At Brockton’s Fuller Craft Museum, meanwhile, the focus is on furniture and jewelry makers, woodworkers, basket weavers, glassblowers, and ceramicists. Founded in 1946 by geologist Myron Fuller, the museum today is regarded as the home of contemporary craft in New England. Function and form may coexist here, but it’s all art—whether it’s a graceful woven-grass basket or a showstopping double rocking chair.

The former mill town of Clinton, in central Massachusetts, is the unlikely home of not just the only museum of Russian icons in the U.S., but also the largest collection of such works outside Russia itself. The Museum of Russian Icons was the brainchild of local businessman Gordon Lankton, who in 1989 happened to buy an icon at an open-air market in Moscow. That first purchase led to another, and another, and things snowballed from there: Today the museum that he founded boasts more than 1,000 Russian icons and related artifacts, dating from 1450 to the present day.

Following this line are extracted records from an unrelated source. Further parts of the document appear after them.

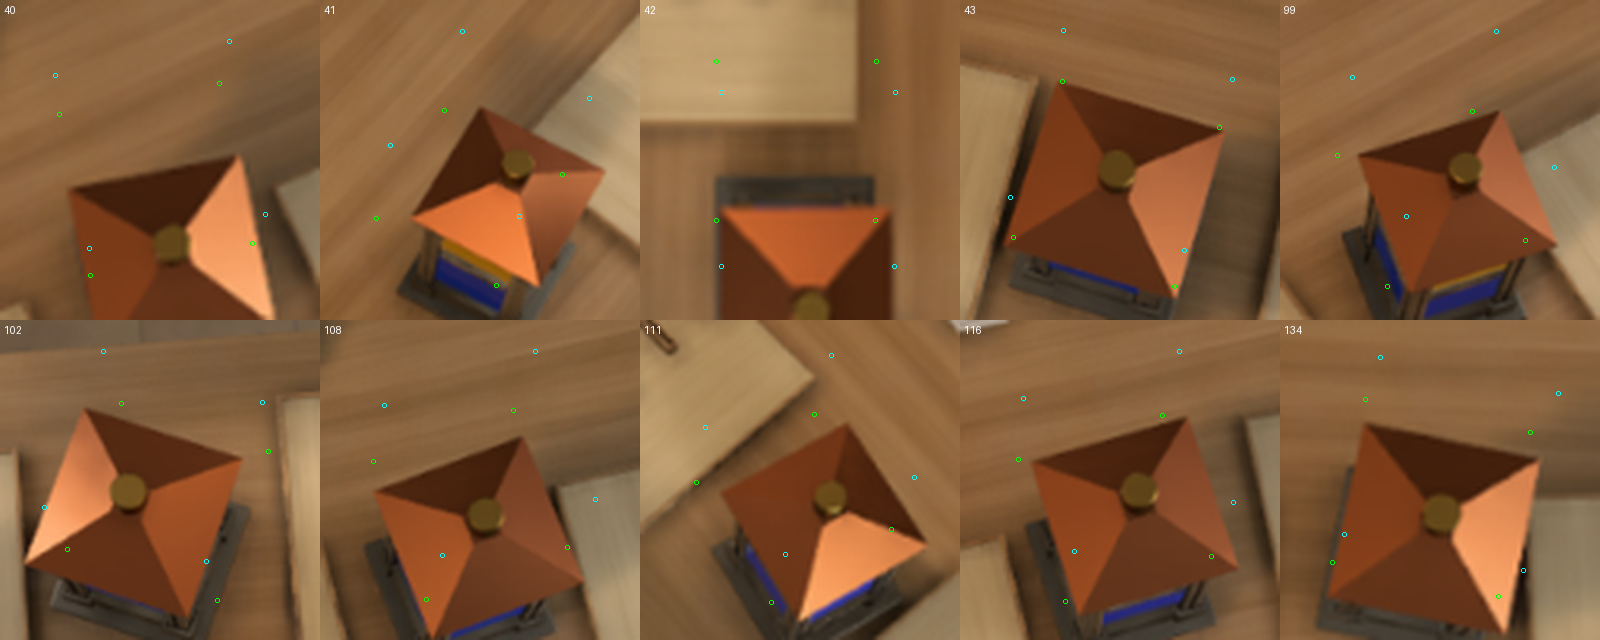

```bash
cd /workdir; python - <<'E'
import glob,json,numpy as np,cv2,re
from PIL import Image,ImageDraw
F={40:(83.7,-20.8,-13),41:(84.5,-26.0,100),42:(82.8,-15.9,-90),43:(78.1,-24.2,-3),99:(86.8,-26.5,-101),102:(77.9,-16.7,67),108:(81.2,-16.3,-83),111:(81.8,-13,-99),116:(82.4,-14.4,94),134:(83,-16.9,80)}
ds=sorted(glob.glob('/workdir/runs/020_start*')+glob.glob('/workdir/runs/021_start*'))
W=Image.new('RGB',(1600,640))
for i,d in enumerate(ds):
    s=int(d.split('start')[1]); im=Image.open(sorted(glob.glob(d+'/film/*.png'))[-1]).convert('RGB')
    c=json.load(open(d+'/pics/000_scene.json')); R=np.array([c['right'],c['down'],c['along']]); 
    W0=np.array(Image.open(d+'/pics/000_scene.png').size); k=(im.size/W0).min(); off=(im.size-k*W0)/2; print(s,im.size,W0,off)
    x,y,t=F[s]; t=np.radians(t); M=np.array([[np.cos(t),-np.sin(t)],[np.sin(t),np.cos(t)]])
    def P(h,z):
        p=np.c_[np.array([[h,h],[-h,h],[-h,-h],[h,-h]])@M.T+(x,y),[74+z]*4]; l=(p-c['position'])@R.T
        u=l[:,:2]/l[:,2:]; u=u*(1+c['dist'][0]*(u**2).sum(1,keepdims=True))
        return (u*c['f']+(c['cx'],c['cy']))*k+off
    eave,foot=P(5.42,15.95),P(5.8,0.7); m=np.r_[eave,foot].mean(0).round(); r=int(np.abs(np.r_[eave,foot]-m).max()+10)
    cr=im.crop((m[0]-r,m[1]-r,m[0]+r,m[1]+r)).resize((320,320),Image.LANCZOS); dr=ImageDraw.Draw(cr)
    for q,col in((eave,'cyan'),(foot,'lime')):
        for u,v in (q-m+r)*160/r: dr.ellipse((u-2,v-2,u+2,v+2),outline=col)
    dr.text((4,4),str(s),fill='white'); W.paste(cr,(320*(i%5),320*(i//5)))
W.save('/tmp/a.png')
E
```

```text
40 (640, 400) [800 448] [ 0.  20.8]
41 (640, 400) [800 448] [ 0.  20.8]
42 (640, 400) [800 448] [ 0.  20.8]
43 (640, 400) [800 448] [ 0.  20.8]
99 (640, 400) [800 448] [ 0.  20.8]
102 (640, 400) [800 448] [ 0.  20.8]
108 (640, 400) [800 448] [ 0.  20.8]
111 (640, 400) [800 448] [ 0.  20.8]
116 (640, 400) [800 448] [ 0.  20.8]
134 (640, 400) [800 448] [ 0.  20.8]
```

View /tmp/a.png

Finally, for those who like true serendipity in their art explorations, the coastal city of Salem—best known for its 17th-century “witch trials”—invites visitors to wander the street murals of the El Punto neighborhood. Launched in 2017 as an effort to support the arts and build neighborhood pride, the Punto Urban Art Museum features more than 75 vibrant, large-scale murals within its three-block radius—and you’ll want to be sure to catch them all.

RHODE ISLAND

Countless travelers flock to the seaside town of Newport to marvel at its mansions, a collection of Gilded Age jewels built as summer homes for some of America’s wealthiest families. But inside one of these architectural beauties lies another attraction: the National Museum of American Illustration. Here, inside a circa-1900 American Renaissance mansion called Vernon Court, the golden age of magazines is celebrated in the illustrations of such master artists as Norman Rockwell and Maxfield Parrish. If history, architecture, art, and social commentary sound like an appealing combination, you’ll find plenty to ponder on these ornate walls.

Rhode Island’s largest city, Providence, is an essential destination for art students and art lovers alike, thanks to the presence of the acclaimed Rhode Island School of Design. The school’s namesake RISD Museum, first established in 1877, has a staggering 100,000 items in its collection, spanning ancient carvings and Native American textiles to video installations and contemporary abstract paintings.